Déplafonnement et facteurs locaux de commercialité (Cass. 3e civ., 18 sept. 2025, n° 24-13.288)

Cass. 3e civ., 18 septembre 2025, n° 24-13.288 : la modification notable des facteurs locaux de commercialité déplafonne le loyer du bail renouvelé dès lors qu'elle est de nature à favoriser l'activité du preneur.


Cass. 3e civ., 18 septembre 2025, n° 24-13.288. Rejet.

Une société preneuse de locaux commerciaux à usage de vente et d'exposition de luminaires avait sollicité le renouvellement de son bail. La bailleresse, acceptant le principe du renouvellement, avait demandé la fixation d'un loyer supérieur en se prévalant d'une modification notable des facteurs locaux de commercialité, propre à écarter le plafonnement ; la cour d'appel de Paris l'avait suivie. Le preneur faisait grief à l'arrêt d'avoir déplafonné le loyer sans constater une incidence effective et réelle de cette modification sur le commerce exploité, soutenant qu'une incidence simplement de nature à favoriser l'activité ne pouvait suffire. La question était de savoir si le déplafonnement par modification des facteurs locaux de commercialité suppose la démonstration d'une incidence avérée sur l'activité, ou s'il suffit que la modification soit de nature à l'influencer favorablement. La Cour de cassation rejette le pourvoi. Au regard des articles L. 145-34 et R. 145-6 du code de commerce, elle juge que « la modification notable des facteurs locaux de commercialité constitue un motif de déplafonnement du prix du bail renouvelé si elle est de nature à avoir une incidence favorable sur l'activité commerciale effectivement exercée par le locataire, indépendamment de son incidence effective et réelle sur le commerce exploité dans les locaux ». Le moyen, qui postulait le contraire, est déclaré non fondé.

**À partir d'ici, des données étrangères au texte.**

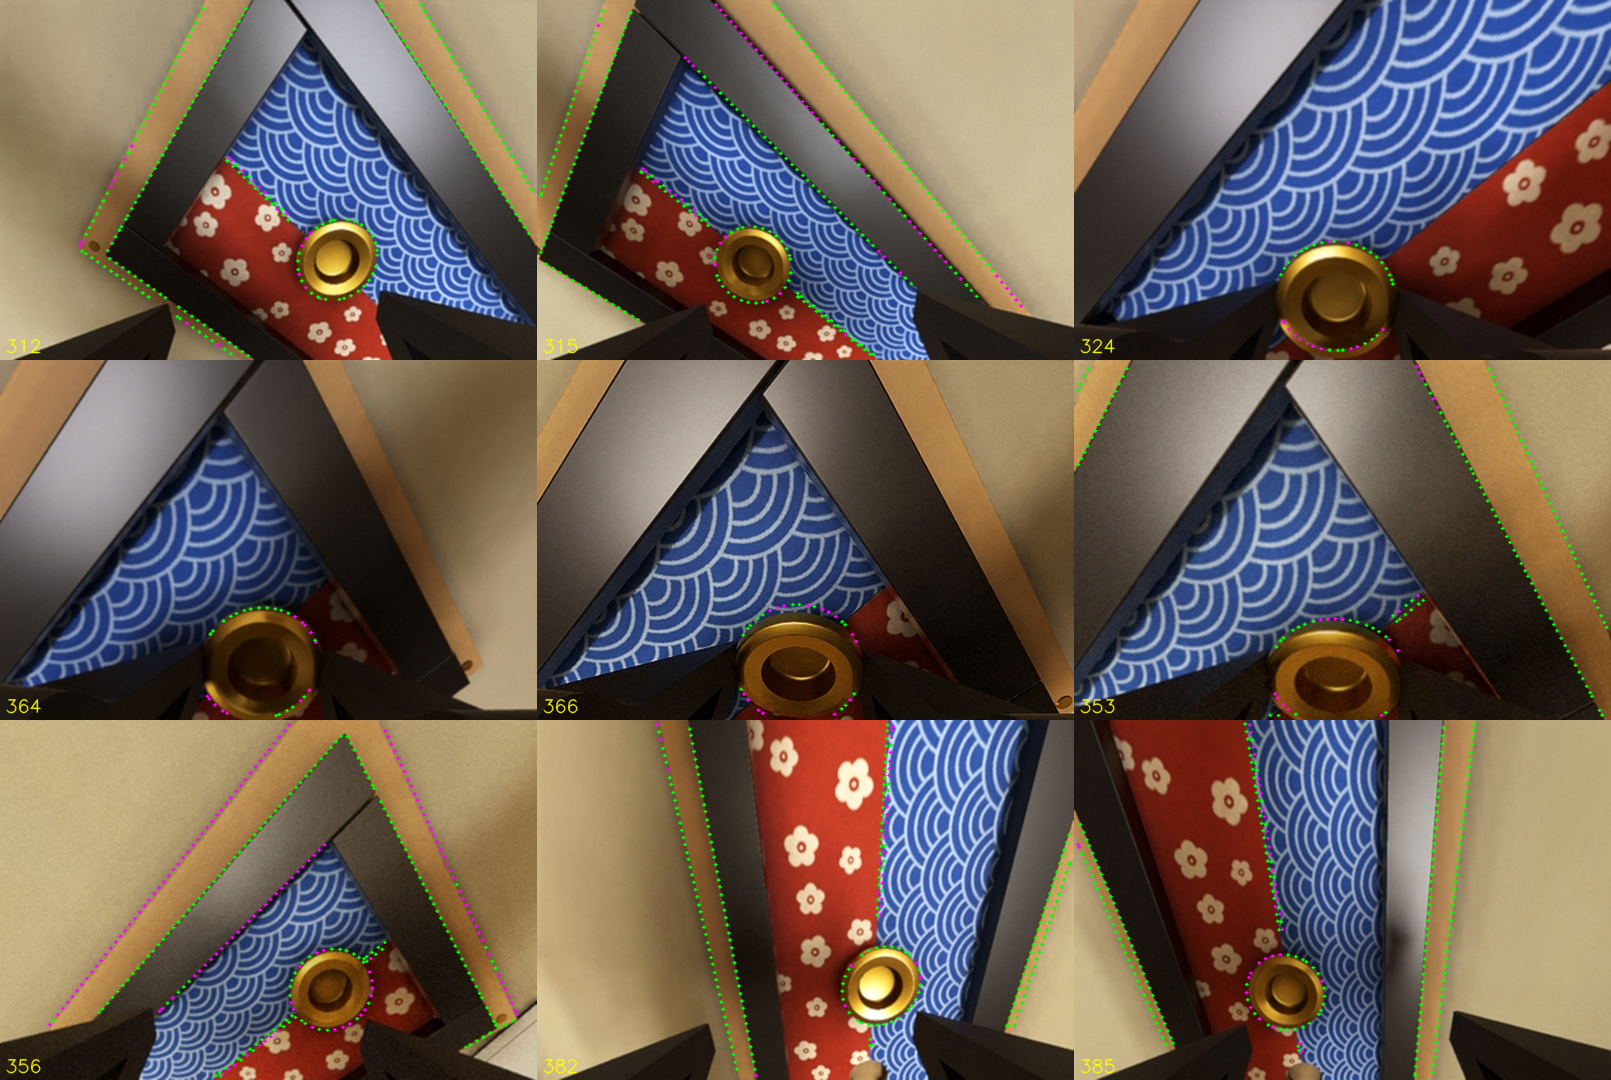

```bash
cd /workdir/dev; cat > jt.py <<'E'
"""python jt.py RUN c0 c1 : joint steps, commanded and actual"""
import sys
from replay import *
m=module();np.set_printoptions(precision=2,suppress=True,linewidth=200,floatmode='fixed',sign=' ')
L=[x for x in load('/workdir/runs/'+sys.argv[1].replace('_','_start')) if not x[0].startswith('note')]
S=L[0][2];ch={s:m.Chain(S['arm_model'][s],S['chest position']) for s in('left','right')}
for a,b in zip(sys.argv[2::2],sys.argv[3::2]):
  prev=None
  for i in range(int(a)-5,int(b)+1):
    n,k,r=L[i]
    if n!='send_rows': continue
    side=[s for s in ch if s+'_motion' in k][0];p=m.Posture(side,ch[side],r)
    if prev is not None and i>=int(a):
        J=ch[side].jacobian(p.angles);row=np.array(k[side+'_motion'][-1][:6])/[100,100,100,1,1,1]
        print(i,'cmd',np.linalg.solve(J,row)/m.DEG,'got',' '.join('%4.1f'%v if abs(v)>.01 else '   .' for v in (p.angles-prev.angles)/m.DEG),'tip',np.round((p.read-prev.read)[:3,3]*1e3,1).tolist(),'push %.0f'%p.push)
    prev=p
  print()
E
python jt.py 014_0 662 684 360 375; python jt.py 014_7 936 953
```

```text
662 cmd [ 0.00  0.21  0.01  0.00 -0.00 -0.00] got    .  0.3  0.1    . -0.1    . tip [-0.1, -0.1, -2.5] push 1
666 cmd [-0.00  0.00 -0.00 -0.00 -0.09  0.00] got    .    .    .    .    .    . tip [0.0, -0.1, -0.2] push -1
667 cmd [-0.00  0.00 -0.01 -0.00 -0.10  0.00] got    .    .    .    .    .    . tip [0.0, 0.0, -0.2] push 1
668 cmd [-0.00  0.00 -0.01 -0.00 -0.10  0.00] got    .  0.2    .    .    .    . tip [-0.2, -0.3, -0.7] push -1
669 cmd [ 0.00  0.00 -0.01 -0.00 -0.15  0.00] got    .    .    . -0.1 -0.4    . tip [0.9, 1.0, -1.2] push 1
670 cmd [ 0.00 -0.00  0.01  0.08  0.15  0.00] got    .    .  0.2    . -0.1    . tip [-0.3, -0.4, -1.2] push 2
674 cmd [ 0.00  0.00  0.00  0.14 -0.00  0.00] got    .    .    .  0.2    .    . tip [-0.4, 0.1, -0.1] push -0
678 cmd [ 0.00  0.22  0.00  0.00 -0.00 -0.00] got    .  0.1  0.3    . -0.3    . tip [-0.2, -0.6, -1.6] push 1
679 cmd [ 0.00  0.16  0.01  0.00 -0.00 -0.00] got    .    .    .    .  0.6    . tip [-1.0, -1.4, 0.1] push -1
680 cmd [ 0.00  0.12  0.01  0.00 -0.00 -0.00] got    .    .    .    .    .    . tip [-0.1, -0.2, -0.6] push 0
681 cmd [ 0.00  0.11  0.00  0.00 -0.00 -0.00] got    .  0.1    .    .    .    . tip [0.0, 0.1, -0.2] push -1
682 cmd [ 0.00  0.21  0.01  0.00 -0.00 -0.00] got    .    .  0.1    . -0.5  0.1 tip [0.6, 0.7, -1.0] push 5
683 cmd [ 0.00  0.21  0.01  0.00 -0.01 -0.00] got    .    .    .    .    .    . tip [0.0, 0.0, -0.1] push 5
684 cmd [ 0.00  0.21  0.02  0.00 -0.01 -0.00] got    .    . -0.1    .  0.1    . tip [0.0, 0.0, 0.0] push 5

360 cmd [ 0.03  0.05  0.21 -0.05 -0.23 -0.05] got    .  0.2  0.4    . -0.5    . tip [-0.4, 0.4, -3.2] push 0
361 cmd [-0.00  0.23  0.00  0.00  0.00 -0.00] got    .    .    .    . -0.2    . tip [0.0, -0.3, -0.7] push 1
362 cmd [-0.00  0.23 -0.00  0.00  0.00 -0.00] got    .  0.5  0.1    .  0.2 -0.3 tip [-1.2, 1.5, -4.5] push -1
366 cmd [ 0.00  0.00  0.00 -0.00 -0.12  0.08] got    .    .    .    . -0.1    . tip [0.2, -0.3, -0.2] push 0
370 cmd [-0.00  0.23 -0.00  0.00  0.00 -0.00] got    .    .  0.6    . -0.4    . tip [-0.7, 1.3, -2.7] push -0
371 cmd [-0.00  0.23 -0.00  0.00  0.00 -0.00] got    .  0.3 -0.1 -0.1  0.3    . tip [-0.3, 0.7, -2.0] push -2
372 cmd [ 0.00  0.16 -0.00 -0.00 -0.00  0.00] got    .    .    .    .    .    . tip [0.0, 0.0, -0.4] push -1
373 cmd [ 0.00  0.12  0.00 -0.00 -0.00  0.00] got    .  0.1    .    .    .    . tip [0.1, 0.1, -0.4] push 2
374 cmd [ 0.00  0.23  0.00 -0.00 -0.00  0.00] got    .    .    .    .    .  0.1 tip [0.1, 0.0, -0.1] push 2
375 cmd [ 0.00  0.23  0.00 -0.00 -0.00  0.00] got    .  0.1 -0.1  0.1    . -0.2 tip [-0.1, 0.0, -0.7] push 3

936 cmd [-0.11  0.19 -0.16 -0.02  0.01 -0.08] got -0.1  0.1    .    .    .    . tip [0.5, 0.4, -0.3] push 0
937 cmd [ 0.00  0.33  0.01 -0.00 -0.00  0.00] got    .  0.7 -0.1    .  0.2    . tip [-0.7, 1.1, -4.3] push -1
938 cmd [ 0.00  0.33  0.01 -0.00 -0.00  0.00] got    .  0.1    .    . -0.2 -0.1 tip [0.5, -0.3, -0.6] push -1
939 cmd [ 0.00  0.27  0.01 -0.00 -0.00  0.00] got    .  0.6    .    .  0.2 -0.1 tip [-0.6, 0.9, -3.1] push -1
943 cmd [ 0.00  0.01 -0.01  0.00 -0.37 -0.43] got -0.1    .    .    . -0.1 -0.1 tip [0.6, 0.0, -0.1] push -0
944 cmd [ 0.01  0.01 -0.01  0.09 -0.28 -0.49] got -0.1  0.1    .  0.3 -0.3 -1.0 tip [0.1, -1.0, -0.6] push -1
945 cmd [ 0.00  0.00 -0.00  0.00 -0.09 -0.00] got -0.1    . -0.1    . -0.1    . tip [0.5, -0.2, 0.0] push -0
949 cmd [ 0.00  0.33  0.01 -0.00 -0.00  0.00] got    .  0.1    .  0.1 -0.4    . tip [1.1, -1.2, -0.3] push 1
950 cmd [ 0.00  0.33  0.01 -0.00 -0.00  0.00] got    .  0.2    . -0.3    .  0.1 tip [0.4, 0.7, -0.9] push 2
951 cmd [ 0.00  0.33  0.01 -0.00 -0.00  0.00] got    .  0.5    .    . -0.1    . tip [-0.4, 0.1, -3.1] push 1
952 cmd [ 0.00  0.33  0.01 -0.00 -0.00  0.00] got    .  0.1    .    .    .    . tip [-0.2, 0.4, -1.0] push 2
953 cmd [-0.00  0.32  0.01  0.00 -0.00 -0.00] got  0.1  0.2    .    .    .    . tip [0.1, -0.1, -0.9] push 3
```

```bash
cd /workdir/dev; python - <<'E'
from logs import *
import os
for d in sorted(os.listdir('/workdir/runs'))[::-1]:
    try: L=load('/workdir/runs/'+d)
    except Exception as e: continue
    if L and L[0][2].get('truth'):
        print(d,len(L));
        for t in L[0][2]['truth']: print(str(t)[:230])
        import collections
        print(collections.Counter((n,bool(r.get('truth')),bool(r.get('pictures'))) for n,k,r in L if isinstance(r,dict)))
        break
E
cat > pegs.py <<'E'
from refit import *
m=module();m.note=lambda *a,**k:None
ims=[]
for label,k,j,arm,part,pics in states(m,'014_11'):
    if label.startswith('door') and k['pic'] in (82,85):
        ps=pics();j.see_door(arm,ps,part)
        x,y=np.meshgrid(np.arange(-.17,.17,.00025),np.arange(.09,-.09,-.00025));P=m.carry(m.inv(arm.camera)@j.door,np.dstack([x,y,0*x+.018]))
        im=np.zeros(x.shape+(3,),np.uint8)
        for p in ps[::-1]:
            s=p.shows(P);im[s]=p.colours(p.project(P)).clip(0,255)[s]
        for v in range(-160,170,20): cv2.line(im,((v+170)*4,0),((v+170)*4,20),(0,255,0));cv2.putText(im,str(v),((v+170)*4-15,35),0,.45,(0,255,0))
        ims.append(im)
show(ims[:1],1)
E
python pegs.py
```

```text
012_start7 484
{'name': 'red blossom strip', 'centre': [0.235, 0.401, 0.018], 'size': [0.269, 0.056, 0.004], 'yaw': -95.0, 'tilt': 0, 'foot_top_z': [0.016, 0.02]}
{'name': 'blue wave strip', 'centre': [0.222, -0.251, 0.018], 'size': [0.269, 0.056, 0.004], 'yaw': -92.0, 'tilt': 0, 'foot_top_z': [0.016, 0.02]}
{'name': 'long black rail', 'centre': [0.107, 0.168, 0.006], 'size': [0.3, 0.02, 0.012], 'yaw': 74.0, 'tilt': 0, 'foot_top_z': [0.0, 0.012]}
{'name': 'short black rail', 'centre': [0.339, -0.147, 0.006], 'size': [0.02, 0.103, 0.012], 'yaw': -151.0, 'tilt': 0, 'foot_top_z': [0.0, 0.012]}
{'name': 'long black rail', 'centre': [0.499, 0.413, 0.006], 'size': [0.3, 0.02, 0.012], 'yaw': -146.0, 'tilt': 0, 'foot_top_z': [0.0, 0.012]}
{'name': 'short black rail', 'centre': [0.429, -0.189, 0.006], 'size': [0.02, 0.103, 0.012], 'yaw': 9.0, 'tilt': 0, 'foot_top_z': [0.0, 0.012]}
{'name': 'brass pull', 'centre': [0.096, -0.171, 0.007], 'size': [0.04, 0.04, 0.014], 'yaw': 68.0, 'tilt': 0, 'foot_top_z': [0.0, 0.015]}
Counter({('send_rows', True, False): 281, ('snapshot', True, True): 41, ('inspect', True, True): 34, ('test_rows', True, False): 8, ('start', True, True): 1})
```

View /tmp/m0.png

Confirmation et clarification d'une ligne ancienne : il suffit au bailleur d'établir que la modification des facteurs locaux de commercialité est de nature à favoriser l'activité du preneur, sans avoir à prouver un surcroît d'activité avéré. L'argument du preneur tiré de l'absence d'incidence réelle sur son chiffre devient inopérant. La solution prolonge celle déjà retenue le 14 septembre 2011 (3e Civ., n° 10-30.825) et sécurise la position du bailleur dans le contentieux de la fixation du loyer renouvelé.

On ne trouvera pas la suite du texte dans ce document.